Ashley, age 8, Nashville, Tennessee, 2008.
*I couldn’t find Savanha’s photo to post here, but she’s #7 in Salon’s slideshow.
[All photos via powerHouse Books]
I don’t know… I’m going to have to agree with you here. My fantasies of ringlets were much more natural looking than these hardened updos, and my kindergarten confections were definitely about personal experimentation (in fact, I defied certain judges who criticized the concept of orange and purple, and wearing three dresses at once. You just can’t get the right crinoline effect with just two.) Even if these little girls love the spot light, forcing, or even just encouraging, them to love it professionally and base their self-worth on a judge’s score of their physical appearance at the age of two seems all too extreme.

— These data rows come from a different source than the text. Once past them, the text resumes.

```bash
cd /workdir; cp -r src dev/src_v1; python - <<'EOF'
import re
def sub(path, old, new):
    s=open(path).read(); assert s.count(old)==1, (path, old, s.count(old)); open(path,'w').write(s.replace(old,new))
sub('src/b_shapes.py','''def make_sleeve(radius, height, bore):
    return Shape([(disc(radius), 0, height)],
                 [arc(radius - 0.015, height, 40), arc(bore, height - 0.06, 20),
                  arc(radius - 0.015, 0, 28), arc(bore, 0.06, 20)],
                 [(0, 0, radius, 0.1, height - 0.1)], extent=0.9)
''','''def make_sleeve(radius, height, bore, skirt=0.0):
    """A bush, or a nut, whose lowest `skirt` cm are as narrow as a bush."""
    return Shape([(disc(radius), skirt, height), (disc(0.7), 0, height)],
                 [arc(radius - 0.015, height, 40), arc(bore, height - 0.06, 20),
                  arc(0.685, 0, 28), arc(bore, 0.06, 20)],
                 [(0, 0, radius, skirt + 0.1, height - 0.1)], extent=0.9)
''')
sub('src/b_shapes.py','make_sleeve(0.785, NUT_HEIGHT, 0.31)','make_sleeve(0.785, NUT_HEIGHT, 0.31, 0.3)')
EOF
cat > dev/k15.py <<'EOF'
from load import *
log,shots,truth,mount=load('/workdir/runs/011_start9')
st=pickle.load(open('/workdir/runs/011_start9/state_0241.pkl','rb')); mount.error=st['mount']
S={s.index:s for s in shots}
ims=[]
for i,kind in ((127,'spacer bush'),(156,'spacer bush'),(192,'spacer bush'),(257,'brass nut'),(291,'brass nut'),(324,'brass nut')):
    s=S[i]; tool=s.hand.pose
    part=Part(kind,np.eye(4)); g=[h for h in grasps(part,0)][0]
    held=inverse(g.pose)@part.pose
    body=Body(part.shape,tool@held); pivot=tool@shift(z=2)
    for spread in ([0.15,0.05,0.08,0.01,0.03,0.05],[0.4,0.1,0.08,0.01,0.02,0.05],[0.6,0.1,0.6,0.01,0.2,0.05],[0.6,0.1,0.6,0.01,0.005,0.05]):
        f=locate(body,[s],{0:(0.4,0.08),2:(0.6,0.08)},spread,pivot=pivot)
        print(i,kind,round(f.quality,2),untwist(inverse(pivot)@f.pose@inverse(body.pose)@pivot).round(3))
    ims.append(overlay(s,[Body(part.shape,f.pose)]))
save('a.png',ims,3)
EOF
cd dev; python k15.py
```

And who said that cheerleading and Little League weren’t manipulating?
Wow, what a fascinating post — and what eerie pictures. They remind me a little of Mark Ryden or Loretta Lux. And I love your last lines here: “…the Madame Alexander dolls haven’t come to life. They’ve just been made life-size.”

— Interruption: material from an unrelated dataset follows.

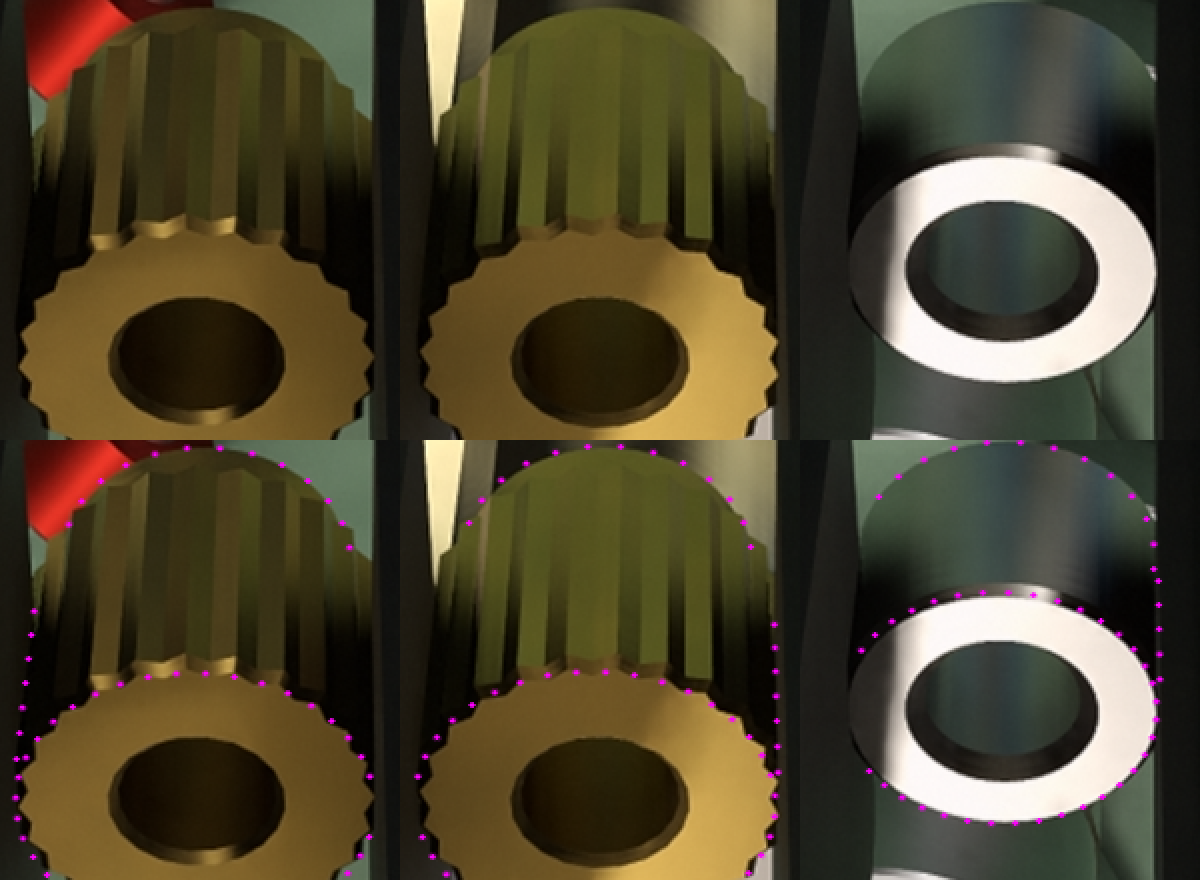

One of the weirdest things about this, for me, are the “flippers” and what they symbolize. We’ve known for a long time that older women are pressured by our culture to hide signs of their age: graying hair, laugh lines, saggy boobs. But here’s a case of children being pressured to hide signs of their youth, in this case missing teeth, or baby ones. It’s as though there’s one ideal age (seventeen?) that every woman or girl should aspire to — one age that is beautiful. Where did this idea come from? What does it mean? One thing for sure: it IS all-American.
Very creepy. At least in Little League and cheerleading there is some healthy outcome in the form of exercise. Even the reluctant right-fielder who studies the dandelions has to at least run back and forth each inning. What creeps me out about these photos, in addition to the sad expressions, is the stillness of them. It’s almost like taxidermy, as if they’ve been stuffed and hung on the wall before they even became a person.
I definitely agree that these little girls are being promenaded around like little Barbie dolls, screwing up their ideals of beauty. But, to be the devil’s advocate, I know a lot of these kids are pressured into beauty pageants to raise money for a college fund. Many little beauty queens are from rural areas where parents don’t have the funds for college. It’s similar to getting a scholarship for cheerleading or football. Sadly, these girls are being pressured into fulfilling adult expectations of beauty to satisfy this need. I’m so thankful that my students (2nd graders) are not involved in this type of activity. I think they’re adorable with their “jack-o-lantern” teeth.
Oh wow, those photos are horrifying. I don’t understand how parents could do that to their daughters. 🙁
I think they are so pretty! My little girl does pageants for a sport and I dont think there is anything wrong with it. If anything, it boosts her confidence and self esteem. Its just the way you go about it. Its fun.
Hey if you know about photoshop ….. those pictures were made using the software and the little girls dont look like that always.
Its is like acting in school …. it happens once every 2 or 3 or 4 months. and they use make up and costumes. It is the same thing.
Why do they have to tart up these little ladies? Shirley Temple was never tarted up and she was adorable.
The teeth in that top photo are just creepy……nightmare stuff!